Açıklamada şu ifadelere yer verildi:
 
"Sayın Abdullah Öcalan'ın, 'kadınların öznesi olmadığı bir barış sürecinin toplumsallaşamayacağını' vurguladığı çözüm sürecinde kararlılıkla yoğun emek harcadığı önemli alanlardan biri kadınların müzakerelere dahil edilmesi olmuştur. AKP-Saray için bir barış süreci sonlandırılacaksa temel hedefin kadınlar olacağı kadına yönelik çok boyutlu özel saldırı politikaları ile ortaya konulmuştur. Tecridin derinleştirilmesi ile ülkede kaos ve savaşın egemen kılınmasının ve kadınların temel hedef alınarak yaşamın tüm alanlarından tasfiye edilmesini amaçlayan politikaların yürürlüğe konulmasının aynı tarihlere denk geliyor olması elbette tesadüf değildir.
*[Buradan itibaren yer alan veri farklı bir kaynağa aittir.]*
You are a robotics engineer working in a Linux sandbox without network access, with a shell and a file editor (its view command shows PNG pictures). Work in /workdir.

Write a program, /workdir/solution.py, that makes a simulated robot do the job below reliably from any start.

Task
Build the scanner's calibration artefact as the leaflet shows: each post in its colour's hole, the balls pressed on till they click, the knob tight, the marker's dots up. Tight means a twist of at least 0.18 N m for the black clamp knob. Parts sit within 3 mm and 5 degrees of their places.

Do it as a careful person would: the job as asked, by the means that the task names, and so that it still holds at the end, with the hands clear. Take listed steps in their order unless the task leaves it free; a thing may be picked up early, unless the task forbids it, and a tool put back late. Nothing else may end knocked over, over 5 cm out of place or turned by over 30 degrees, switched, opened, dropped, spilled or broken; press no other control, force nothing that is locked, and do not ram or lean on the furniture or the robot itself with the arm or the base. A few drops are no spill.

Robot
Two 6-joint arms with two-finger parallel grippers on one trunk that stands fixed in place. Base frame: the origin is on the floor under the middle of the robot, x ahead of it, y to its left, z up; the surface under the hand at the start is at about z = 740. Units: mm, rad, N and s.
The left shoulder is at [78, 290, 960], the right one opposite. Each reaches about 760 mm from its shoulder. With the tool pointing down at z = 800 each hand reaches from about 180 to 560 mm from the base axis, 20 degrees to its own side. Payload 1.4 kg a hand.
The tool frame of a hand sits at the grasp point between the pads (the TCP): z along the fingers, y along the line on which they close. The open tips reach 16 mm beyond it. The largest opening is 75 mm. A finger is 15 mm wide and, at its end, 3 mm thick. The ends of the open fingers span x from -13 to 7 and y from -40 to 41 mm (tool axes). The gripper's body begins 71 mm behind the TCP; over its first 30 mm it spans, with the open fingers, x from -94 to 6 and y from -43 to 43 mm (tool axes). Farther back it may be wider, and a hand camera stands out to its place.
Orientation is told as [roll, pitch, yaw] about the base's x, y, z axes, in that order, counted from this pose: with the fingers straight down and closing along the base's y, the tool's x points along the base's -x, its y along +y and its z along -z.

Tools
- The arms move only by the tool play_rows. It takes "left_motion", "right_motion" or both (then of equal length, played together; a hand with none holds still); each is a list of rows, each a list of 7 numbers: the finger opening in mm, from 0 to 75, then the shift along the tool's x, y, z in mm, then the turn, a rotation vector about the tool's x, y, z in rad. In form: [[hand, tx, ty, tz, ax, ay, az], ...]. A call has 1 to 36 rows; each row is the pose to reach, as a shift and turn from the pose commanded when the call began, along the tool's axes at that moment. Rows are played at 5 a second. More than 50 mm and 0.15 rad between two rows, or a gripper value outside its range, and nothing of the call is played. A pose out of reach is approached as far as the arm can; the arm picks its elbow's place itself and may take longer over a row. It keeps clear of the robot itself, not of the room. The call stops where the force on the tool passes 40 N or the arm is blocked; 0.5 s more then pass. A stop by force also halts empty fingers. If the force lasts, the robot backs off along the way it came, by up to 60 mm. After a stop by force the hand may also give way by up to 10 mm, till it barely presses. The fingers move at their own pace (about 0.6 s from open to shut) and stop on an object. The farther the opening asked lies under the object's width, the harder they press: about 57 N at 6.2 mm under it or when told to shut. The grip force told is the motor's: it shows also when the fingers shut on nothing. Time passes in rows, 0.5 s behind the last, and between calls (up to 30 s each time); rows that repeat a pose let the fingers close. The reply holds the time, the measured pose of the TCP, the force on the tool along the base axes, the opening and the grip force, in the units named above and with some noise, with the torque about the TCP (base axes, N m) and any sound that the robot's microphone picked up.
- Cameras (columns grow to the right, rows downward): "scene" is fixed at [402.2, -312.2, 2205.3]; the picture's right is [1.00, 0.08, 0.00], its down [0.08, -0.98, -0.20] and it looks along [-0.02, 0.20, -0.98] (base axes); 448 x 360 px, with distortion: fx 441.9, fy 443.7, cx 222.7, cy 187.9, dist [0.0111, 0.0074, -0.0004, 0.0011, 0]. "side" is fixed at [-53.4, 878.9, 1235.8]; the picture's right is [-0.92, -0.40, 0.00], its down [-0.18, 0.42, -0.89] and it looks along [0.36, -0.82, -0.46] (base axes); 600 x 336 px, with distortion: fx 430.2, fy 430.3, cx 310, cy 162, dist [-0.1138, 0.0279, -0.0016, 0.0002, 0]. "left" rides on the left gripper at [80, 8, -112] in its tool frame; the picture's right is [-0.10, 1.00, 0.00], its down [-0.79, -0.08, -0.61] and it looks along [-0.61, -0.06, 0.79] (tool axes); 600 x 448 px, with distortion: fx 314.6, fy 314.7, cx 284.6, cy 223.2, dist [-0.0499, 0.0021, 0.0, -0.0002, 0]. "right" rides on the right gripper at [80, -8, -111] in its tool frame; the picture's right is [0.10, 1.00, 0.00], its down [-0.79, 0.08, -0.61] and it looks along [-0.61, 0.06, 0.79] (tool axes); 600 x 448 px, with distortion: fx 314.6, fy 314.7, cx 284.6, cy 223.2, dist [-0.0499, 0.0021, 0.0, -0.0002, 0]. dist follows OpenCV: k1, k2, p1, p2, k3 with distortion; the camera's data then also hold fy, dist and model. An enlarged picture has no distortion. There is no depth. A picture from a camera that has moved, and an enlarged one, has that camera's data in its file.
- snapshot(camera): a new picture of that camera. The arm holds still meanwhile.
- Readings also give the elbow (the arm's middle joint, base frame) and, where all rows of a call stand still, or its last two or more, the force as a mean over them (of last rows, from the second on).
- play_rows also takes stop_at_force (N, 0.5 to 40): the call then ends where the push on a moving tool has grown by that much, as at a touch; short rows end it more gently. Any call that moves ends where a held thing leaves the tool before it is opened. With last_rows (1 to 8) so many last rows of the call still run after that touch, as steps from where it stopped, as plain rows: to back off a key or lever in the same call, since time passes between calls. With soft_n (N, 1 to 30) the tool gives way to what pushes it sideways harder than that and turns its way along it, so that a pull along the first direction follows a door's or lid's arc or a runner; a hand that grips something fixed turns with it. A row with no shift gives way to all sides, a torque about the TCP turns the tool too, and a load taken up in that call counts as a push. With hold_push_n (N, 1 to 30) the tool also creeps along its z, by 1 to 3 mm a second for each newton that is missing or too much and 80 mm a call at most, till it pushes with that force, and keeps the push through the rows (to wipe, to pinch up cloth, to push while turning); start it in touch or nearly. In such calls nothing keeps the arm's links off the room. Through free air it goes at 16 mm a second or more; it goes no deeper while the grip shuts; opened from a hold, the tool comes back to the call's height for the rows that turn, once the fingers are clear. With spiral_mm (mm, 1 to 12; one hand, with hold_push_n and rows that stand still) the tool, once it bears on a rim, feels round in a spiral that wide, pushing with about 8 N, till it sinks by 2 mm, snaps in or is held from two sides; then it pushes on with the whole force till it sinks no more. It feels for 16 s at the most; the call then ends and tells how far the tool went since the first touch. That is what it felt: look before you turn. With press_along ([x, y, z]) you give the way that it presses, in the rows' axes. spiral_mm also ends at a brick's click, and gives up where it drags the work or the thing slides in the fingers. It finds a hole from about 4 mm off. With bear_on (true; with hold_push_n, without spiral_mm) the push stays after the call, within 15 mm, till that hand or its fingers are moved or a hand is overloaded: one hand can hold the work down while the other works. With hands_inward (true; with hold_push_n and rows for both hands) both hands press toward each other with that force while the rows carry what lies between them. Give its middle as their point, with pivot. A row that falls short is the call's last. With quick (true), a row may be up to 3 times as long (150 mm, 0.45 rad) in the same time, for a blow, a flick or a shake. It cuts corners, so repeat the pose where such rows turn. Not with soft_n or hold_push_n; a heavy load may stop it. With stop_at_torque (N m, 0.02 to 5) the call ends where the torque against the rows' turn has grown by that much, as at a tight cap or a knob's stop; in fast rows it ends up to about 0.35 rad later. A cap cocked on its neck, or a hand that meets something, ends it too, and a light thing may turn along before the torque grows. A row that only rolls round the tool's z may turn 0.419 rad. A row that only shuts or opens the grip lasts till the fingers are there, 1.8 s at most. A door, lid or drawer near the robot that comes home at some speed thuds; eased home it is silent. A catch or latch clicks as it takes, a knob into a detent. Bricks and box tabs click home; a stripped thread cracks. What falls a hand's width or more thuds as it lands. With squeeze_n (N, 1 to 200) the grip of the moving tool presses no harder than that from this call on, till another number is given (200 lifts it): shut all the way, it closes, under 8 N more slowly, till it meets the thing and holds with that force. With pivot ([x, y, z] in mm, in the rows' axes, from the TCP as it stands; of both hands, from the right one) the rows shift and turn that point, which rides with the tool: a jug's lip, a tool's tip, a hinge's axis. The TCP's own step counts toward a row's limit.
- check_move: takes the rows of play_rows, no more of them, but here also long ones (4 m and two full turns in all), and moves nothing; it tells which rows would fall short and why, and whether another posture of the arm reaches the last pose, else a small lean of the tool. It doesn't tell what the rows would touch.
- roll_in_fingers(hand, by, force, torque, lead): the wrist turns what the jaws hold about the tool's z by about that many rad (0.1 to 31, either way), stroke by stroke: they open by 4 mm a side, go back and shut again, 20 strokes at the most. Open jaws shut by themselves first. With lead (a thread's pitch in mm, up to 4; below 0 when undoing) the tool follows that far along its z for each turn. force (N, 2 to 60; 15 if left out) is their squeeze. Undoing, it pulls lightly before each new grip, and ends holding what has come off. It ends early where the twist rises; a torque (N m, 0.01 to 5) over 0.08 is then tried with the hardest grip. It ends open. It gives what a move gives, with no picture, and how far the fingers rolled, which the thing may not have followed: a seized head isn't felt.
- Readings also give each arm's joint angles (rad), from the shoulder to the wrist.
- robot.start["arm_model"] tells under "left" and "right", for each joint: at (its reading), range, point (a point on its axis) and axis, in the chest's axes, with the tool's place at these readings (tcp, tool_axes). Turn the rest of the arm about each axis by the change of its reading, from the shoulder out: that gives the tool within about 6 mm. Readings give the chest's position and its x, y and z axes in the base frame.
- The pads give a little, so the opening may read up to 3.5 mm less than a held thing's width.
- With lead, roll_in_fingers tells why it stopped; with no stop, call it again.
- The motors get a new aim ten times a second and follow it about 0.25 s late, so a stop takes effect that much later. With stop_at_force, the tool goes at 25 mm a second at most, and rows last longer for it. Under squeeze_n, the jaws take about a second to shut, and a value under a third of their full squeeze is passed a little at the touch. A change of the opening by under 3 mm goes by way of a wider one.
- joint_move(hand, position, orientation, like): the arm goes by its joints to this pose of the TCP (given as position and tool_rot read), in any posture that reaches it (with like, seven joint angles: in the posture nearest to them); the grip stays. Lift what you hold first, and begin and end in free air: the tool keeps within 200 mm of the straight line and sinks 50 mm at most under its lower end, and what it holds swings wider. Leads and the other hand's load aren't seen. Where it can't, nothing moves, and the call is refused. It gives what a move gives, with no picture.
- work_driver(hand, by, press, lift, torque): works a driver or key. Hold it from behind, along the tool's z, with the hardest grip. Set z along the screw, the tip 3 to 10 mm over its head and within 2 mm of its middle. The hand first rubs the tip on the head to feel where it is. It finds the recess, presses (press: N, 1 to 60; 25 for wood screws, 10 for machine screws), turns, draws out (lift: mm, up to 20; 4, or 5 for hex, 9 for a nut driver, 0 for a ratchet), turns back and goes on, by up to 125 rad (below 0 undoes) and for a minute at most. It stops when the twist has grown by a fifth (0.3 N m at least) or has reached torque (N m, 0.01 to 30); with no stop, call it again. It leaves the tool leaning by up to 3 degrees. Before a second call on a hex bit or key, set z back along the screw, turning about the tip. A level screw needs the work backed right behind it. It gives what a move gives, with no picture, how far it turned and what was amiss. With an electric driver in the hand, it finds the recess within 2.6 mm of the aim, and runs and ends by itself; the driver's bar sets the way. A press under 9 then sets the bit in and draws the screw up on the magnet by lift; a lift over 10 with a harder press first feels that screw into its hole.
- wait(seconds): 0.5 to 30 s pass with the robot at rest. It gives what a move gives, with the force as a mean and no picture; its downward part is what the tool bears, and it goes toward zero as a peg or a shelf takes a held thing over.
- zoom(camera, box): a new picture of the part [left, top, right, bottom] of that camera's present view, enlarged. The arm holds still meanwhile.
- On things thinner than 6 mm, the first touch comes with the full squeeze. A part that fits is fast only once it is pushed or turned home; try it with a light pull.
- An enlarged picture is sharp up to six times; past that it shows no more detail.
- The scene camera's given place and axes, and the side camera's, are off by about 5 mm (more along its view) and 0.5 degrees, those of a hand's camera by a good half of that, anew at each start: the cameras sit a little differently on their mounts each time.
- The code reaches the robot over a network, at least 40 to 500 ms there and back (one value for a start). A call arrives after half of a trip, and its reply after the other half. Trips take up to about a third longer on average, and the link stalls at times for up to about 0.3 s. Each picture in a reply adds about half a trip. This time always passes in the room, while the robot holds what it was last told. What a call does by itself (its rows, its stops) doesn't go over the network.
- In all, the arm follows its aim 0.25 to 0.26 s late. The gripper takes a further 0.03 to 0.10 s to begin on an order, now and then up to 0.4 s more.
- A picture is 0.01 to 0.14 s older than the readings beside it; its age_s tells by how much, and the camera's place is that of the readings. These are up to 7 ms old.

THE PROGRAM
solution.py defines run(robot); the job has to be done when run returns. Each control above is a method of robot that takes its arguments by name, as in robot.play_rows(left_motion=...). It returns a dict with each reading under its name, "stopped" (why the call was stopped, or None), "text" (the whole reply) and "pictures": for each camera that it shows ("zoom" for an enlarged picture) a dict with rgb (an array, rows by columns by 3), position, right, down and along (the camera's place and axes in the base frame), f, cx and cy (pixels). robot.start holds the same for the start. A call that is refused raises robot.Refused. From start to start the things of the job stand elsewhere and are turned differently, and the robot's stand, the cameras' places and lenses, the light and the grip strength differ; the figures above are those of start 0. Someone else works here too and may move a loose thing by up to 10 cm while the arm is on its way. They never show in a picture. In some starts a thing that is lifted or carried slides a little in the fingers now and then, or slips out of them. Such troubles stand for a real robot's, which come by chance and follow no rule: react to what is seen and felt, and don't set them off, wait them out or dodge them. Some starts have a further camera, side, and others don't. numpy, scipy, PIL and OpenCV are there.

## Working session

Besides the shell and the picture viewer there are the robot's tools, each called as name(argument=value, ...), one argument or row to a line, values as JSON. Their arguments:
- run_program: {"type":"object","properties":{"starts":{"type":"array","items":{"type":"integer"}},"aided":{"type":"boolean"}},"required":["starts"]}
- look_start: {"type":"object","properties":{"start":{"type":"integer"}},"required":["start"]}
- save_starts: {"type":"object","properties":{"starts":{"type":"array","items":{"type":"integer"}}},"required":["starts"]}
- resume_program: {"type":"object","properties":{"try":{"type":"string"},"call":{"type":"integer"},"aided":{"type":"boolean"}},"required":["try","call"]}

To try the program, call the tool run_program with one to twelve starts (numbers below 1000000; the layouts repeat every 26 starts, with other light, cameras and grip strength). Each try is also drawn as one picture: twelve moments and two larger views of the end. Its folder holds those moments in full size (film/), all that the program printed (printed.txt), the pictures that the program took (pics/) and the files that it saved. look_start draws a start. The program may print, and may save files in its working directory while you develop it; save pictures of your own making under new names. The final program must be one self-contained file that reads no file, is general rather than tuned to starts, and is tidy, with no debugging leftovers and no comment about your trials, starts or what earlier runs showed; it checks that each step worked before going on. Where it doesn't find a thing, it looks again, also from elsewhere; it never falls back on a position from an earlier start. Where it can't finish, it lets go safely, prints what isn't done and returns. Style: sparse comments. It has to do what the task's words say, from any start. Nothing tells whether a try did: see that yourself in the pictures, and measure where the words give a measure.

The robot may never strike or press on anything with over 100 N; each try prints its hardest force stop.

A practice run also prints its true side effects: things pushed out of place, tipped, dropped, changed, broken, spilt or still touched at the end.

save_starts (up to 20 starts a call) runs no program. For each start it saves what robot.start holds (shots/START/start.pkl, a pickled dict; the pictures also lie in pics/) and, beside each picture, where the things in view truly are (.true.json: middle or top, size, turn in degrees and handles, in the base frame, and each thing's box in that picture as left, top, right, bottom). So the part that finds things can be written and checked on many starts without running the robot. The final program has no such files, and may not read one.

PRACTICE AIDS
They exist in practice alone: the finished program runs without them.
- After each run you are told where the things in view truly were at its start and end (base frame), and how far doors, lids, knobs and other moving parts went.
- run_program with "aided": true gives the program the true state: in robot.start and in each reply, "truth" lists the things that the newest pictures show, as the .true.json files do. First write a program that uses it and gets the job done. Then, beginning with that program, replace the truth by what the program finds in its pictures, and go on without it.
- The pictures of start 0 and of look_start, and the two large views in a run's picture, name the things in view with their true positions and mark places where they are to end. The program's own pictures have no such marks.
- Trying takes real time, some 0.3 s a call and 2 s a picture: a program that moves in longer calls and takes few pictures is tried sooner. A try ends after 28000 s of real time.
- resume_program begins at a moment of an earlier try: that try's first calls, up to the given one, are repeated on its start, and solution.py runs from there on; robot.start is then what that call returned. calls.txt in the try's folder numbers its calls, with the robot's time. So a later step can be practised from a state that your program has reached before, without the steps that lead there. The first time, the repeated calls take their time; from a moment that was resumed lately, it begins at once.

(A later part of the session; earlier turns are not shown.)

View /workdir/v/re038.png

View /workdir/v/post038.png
Bugün, Sayın Öcalan şahsında geliştirilen tek kişilik İmralı Tecrit Sistemi, başta Kürt halkı olmak üzere Türkiye halklarına dayatılan ve yaygınlaştırılarak bir bütün topluma hakim kılınmaya çalışılan sistemin bir parçasıdır.
 
‘Tüm farklı kesimler tecrit altına alınmaktadır’
 
Başta kadınlar olmak üzere, Kürtler, Aleviler, demokratik ve muhalif güçler, toplumsal barış temelinde bir arada yaşama iradesi gösteren tüm farklılıklar tecrit altına alınmaktadır. Tarihsel olarak Türkiye'de toplumsal barışın sağlanmasında önemli rol ve pratiklere sahip olan Sayın Abdullah Öcalan'a yönelik geliştirilen tecrit sisteminin Türkiye halklarına çözümsüzlük ve bu çözümsüzlükten beslenen kaos ve şiddet bir yönetim biçimi olarak dayatılmaktadır. Bu anlamda, Dolmabahçe Mutabakatının reddedilmesi ve müzakere masasının devrilmesiyle iktidar tarafından derinleştirilen çözümsüzlük, Türkiye halklarına, demokratik ve muhalif güçlere yönelik katliam, siyasi soykırım, cezaevleri ve daha birçok hukuksuz uygulama ve insanlık suçları silsilesi olarak sonuçlanmaktadır.
 
‘Derhal görüşme sağlanmalıdır’
 
Sayın Abdullah Öcalan'ın Kürt halkı başta olmak üzere tüm demokrasi ve barış güçlerinde endişe yaratan sağlık durumunun birinci elden, bizzat kendisinden duyulması ve öğrenilmesi talebi derhal karşılanmalıdır. İmralı Adası aile ve avukat görüşüne açılmalı ve derhal siyasi bir heyet görüşme gerçekleştirmelidir. Hükümeti, en önemli barış gücü olan Sayın Abdullah Öcalan üzerindeki tecridin derhal kaldırılması yönünde tarihsel sorumluluğunu yerine getirmeye çağırıyoruz.”
 
HDP Kadın Meclisi, "Tecrit koşullarının ortadan kaldırılması için mücadelemizi geliştirerek devam ettireceğiz" derken, şu çağrıyı da yaptı: "Barış ve Demokratik Çözüm Süreci'nde sorumluluk üstlenen, rol oynayan, tüm demokratik kitle örgütlerini, kadınları ve tüm kamuoyunu, mutlak tecrit sistemi ile derinleştirilen çözümsüzlüğün ortadan kaldırılmasına yönelik rol almaya, tepkilerini ortaya koymaya çağırıyoruz."